Insight on the News
When the North Carolina Council of Churches attempted to consider the question of the morality of tobacco growing, it met with considerable opposition from those in the industry, reports The New York Times. “We disagree that there is a moral dilemma concerning tobacco,” argued the managing director of the Tobacco Growers Information Committee. He believes that “use of tobacco is a matter of personal choice for an individual’s life style.”
A consultant in tobacco-related businesses added his “expert” opinion: “I don’t believe the good Lord will deny the more than 50 million smokers in this country and the additional millions of smokers in other countries of the world entrance into heaven based solely on whether they consume tobacco products.” He asserted that the churches have no “jurisdiction or credence in the tobacco issue.”
The clergymen, however, found the issue less clear-cut. The chairman of the church council’s Tobacco Study Committee felt that his panel was being put on the “horns of a dilemma.” Why? North Carolina is the largest tobacco producer in the United States, and the industry supports 150,000 jobs in that state alone. That is not all, but as the aforementioned consultant was quick to point out, “tobacco farmers, marketers and manufacturers have played an important role in the . . . forming and sustaining of the church.”
While the clergymen are having such a difficult time grappling with the issue, does not the Bible give clear guidance on the tobacco habit, stating: “Let us cleanse ourselves of every defilement of flesh and spirit”?—2 Corinthians 7:1.

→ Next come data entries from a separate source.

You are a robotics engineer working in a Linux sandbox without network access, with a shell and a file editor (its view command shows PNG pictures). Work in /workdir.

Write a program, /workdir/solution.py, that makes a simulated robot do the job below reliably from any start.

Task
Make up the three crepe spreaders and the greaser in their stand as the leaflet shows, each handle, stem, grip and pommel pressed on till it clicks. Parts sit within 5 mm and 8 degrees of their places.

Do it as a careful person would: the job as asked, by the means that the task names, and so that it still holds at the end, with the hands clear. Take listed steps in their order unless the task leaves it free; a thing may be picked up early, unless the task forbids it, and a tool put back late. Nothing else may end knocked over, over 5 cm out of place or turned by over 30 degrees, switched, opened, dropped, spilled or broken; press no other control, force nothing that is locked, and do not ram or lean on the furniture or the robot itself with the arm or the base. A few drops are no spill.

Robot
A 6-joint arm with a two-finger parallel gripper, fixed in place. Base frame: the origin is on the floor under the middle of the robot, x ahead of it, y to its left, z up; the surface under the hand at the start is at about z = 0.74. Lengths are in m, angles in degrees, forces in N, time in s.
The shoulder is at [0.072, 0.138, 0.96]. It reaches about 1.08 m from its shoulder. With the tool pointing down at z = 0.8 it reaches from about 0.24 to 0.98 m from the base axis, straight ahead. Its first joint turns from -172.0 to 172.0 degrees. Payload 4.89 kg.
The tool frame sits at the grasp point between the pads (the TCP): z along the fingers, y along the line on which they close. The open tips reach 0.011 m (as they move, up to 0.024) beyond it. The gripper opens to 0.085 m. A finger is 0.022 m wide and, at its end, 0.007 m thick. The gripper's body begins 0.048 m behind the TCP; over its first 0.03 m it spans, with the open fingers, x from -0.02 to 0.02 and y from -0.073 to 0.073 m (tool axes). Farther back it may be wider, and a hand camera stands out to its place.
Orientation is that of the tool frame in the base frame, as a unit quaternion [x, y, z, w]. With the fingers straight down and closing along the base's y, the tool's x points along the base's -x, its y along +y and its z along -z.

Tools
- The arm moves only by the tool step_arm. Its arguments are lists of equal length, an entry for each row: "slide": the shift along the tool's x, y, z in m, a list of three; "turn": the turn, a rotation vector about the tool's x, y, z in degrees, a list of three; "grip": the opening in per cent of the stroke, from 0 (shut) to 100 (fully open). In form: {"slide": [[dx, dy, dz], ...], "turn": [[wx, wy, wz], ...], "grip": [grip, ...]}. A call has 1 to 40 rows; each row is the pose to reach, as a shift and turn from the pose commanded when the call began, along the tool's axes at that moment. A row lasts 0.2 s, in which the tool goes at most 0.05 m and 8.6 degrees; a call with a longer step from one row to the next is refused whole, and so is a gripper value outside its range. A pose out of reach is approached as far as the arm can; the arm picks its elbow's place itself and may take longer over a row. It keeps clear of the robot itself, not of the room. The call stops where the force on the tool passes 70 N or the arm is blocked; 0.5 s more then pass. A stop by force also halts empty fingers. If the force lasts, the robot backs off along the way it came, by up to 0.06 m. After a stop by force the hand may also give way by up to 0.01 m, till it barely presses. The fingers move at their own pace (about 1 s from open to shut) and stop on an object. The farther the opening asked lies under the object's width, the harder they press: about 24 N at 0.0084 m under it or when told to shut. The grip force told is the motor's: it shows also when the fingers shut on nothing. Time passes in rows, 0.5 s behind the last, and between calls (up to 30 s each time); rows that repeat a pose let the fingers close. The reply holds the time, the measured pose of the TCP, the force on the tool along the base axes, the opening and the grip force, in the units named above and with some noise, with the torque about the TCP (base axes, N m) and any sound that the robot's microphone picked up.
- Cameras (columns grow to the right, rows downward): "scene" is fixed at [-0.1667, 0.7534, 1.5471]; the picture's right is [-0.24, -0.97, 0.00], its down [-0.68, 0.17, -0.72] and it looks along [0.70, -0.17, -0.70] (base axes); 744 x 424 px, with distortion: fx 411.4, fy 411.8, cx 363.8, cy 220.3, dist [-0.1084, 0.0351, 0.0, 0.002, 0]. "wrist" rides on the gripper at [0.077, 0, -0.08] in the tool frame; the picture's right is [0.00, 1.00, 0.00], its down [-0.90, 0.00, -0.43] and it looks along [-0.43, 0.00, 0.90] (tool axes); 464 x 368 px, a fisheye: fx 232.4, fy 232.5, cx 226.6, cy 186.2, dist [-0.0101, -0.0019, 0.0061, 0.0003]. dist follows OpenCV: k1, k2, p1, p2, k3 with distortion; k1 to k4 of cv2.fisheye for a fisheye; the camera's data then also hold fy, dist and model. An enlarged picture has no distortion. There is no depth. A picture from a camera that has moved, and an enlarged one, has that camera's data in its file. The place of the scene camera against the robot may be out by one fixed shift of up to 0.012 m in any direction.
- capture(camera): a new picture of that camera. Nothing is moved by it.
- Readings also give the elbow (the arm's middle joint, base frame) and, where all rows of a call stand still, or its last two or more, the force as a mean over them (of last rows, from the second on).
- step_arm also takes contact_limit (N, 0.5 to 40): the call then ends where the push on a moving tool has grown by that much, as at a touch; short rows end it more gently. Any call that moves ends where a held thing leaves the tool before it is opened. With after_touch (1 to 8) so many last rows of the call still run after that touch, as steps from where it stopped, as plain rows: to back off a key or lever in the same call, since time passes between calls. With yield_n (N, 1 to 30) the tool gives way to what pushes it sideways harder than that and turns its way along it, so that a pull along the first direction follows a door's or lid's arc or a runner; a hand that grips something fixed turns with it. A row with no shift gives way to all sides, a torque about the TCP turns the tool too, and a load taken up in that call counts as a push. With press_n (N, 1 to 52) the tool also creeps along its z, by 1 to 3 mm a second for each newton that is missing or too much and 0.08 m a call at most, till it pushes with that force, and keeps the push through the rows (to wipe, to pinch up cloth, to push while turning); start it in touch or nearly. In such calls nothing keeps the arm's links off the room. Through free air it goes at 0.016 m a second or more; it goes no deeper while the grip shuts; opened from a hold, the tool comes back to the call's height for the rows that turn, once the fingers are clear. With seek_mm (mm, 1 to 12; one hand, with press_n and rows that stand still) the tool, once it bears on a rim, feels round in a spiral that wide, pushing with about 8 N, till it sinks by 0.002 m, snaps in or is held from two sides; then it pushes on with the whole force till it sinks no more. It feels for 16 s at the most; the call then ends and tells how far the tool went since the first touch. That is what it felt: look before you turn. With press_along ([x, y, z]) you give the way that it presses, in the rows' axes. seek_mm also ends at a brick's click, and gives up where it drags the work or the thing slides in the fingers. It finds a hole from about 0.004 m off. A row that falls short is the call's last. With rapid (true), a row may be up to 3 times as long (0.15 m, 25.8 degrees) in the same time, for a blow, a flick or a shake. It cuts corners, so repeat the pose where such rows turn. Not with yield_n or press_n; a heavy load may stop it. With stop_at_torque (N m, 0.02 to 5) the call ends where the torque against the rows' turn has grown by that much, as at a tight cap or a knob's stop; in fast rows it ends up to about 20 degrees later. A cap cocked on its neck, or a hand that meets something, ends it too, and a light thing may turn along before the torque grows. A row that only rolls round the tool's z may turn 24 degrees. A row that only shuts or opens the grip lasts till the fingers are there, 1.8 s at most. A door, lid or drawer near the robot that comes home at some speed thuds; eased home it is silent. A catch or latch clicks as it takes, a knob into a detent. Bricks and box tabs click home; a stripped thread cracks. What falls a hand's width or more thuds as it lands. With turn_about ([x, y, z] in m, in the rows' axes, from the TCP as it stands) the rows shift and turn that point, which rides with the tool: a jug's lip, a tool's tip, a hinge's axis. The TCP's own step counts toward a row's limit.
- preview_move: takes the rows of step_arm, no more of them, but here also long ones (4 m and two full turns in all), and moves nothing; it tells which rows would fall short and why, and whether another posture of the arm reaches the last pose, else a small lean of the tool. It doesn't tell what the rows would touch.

“Knowledge exists, but it is not always accompanied by wisdom. We know that wars are terrible, but humanity continues in its crazy fratricidal race.” So writes Agustín Saavedra Weise in an editorial in El Diario of La Paz, Bolivia.
Señor Weise laments that although the 20th century “has brought in a formidable sum of human knowledge in all walks of life: science, technology, medicine, war preparations, literature, architecture, etc.,” there has been no comparable progress in wisdom. The result? “Throughout the past years we have witnessed the most barbarous and primitive forms of aggression, genocide and violence,” says Weise.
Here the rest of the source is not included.